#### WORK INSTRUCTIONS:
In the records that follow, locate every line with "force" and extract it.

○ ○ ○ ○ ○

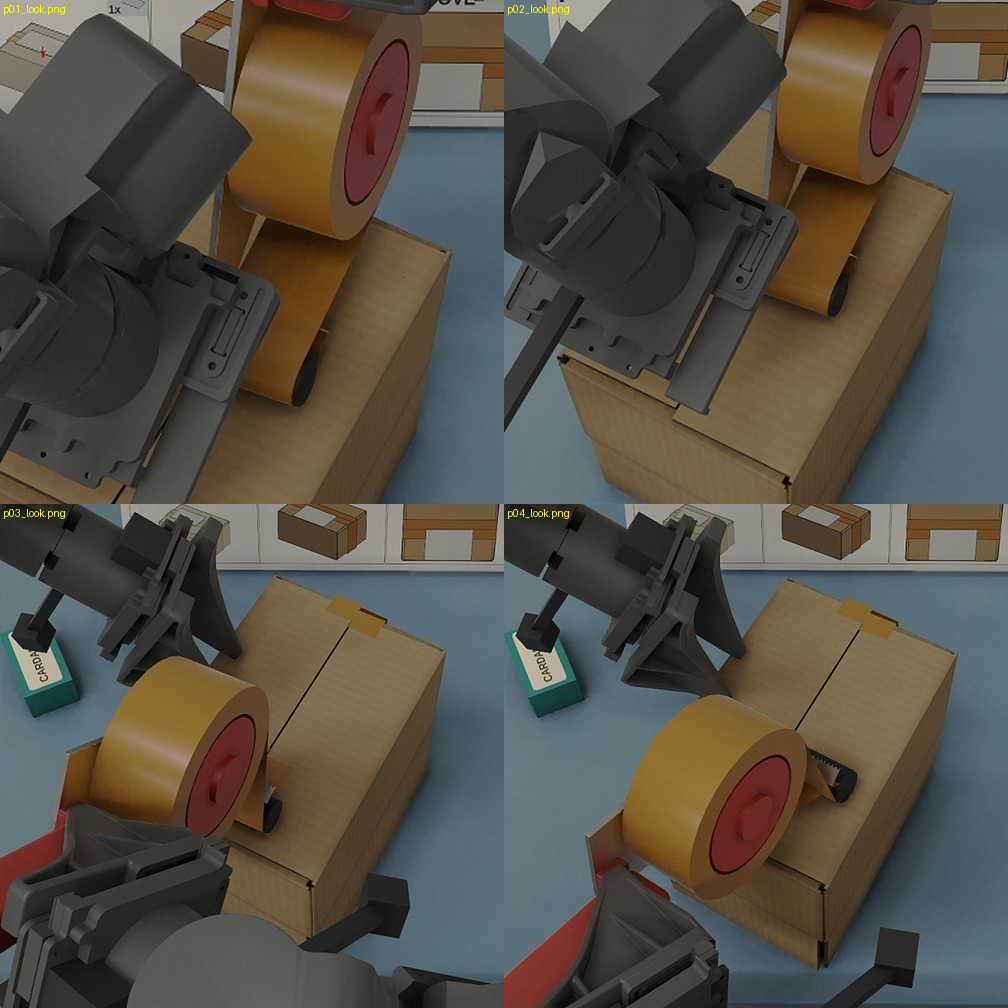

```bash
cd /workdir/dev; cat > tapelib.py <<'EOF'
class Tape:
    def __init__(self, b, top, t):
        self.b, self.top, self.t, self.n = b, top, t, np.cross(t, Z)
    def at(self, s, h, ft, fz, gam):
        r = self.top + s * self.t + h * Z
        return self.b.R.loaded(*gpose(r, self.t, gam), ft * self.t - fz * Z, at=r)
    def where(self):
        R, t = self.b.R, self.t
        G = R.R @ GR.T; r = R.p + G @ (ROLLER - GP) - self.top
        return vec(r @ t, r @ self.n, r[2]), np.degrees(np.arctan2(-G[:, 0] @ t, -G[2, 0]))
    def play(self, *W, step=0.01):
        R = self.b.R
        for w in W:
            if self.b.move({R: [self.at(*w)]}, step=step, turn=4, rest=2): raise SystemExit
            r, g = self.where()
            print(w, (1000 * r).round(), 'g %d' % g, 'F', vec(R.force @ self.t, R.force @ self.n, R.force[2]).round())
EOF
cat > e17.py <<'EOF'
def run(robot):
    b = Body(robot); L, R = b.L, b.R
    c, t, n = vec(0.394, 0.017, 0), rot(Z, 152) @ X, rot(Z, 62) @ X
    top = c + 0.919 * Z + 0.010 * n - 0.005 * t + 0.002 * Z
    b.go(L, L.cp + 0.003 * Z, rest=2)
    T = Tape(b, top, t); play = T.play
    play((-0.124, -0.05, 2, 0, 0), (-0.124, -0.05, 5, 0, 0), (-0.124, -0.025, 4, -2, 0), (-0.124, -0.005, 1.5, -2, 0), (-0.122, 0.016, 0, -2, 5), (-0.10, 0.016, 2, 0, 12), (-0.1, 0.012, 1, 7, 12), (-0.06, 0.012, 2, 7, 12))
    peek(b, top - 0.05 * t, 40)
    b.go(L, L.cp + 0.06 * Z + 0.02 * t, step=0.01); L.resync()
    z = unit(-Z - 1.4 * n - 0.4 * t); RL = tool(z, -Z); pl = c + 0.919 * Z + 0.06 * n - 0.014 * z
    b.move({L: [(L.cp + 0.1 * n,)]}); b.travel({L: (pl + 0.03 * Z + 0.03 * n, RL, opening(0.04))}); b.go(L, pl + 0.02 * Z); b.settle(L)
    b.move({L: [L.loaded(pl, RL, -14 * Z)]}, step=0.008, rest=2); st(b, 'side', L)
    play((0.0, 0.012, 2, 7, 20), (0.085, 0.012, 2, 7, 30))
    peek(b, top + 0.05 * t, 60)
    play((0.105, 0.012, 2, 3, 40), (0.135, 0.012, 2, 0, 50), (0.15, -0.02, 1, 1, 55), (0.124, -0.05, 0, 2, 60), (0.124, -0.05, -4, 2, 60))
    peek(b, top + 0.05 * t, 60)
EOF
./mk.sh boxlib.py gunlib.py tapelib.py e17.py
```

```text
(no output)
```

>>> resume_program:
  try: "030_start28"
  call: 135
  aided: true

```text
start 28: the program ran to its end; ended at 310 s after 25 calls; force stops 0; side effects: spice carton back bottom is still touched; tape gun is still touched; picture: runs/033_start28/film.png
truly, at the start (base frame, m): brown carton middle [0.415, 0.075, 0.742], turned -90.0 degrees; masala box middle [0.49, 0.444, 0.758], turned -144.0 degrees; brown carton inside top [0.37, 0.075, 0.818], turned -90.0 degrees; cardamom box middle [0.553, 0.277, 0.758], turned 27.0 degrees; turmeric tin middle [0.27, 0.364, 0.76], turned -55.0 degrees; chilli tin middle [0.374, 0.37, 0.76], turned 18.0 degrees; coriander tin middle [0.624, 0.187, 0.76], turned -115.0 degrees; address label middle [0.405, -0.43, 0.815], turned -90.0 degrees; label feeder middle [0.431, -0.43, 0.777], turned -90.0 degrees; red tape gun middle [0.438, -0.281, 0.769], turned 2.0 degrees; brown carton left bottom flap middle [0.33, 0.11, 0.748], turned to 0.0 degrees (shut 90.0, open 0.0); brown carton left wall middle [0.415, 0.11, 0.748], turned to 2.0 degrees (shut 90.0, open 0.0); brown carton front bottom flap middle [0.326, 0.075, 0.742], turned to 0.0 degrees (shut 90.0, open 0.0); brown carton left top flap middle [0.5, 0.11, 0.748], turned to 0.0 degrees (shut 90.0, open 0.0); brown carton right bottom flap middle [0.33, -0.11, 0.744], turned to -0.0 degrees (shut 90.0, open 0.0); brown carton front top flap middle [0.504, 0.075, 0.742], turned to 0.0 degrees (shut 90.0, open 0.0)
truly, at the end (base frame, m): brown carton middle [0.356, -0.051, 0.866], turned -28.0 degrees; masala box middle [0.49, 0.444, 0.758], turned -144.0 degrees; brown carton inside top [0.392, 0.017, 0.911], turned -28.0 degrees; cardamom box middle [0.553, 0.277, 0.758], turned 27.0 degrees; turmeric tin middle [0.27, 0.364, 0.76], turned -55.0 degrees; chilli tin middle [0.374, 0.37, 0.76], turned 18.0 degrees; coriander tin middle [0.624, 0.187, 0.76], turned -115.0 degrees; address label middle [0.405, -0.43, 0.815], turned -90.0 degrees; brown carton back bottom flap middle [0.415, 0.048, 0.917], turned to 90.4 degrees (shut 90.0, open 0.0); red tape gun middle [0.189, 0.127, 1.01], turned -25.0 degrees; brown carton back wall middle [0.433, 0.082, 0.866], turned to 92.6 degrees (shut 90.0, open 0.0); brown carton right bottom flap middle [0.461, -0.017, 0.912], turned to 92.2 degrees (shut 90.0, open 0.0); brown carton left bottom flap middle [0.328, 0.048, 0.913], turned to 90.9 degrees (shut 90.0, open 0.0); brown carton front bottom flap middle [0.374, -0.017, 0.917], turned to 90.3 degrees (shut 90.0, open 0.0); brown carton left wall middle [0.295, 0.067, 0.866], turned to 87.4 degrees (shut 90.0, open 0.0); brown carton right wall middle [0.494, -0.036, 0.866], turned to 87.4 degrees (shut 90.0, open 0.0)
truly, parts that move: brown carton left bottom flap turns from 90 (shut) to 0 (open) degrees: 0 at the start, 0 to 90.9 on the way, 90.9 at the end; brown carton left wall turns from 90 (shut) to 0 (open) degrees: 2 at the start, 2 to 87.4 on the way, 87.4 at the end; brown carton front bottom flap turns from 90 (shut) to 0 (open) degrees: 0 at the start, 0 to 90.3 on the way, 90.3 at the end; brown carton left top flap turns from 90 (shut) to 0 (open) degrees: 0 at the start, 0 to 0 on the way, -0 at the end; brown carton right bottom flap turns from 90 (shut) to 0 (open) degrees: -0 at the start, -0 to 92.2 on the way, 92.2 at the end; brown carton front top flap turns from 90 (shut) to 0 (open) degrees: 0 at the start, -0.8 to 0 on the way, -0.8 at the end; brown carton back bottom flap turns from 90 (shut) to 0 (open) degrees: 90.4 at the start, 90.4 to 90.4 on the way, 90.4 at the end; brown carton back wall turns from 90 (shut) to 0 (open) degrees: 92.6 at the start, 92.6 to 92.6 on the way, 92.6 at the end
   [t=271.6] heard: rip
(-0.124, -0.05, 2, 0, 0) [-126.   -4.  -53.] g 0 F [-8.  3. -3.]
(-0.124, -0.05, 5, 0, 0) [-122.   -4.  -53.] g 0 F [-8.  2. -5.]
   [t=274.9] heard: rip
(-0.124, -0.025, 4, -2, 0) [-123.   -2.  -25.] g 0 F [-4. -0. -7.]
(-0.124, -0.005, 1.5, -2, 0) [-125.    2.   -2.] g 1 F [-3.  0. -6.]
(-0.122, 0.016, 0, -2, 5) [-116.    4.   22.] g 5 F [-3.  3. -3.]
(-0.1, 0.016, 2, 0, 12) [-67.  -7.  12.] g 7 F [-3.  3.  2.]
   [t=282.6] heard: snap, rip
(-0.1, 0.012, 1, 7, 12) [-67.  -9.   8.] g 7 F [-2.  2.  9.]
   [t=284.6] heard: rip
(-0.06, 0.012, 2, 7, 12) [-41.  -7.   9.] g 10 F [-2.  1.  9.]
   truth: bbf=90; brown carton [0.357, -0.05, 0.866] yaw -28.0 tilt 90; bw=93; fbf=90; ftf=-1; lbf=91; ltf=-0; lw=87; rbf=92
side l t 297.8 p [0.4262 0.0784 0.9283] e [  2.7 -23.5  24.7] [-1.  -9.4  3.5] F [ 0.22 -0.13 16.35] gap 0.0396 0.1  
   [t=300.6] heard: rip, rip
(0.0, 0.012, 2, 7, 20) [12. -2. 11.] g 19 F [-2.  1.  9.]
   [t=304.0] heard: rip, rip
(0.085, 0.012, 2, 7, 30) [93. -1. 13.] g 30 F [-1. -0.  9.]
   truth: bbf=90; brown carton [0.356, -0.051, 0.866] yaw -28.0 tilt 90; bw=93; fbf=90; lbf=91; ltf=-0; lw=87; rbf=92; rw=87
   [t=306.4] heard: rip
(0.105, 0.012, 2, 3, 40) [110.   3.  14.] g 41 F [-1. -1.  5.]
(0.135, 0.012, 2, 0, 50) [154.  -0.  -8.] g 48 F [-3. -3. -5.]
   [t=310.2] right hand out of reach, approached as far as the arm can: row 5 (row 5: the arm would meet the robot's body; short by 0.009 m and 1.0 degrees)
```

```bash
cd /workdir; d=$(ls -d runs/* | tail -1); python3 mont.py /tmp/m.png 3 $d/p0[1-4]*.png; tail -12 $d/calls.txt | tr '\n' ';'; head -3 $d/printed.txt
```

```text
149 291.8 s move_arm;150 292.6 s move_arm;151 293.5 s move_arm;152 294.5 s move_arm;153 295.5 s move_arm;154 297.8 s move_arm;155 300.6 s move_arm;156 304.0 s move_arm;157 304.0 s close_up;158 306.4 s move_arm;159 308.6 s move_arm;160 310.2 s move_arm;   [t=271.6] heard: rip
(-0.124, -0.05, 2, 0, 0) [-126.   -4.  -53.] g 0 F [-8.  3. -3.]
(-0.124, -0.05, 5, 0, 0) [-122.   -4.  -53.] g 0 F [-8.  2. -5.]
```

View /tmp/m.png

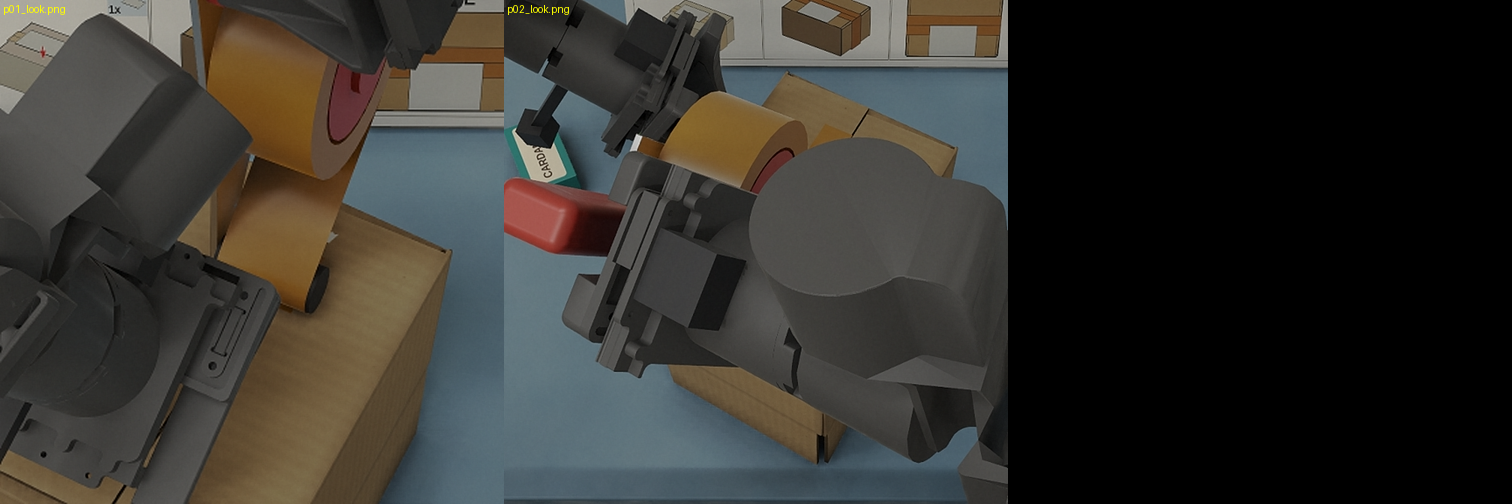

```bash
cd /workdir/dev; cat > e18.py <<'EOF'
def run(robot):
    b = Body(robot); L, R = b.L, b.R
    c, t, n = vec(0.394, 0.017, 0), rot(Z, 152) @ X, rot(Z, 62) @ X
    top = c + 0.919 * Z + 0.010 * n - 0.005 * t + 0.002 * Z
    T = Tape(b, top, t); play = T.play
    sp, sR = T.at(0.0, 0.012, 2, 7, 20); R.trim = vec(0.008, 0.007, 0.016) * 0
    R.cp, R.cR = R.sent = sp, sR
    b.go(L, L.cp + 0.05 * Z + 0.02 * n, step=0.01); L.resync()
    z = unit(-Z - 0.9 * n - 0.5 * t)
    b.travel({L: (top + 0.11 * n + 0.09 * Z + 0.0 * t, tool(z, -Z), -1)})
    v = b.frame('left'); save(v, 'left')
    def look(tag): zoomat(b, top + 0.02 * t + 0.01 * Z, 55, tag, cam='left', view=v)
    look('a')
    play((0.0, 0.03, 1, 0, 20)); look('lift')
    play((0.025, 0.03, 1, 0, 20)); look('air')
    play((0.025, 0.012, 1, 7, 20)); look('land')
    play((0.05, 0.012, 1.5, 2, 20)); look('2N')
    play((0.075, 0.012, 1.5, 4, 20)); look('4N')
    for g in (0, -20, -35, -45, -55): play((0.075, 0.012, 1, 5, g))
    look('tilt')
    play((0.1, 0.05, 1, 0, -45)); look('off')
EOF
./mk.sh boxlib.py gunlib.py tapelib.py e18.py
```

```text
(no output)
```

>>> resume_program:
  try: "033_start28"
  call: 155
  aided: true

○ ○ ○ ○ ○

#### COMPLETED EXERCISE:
            print(w, (1000 * r).round(), 'g %d' % g, 'F', vec(R.force @ self.t, R.force @ self.n, R.force[2]).round())
start 28: the program ran to its end; ended at 310 s after 25 calls; force stops 0; side effects: spice carton back bottom is still touched; tape gun is still touched; picture: runs/033_start28/film.png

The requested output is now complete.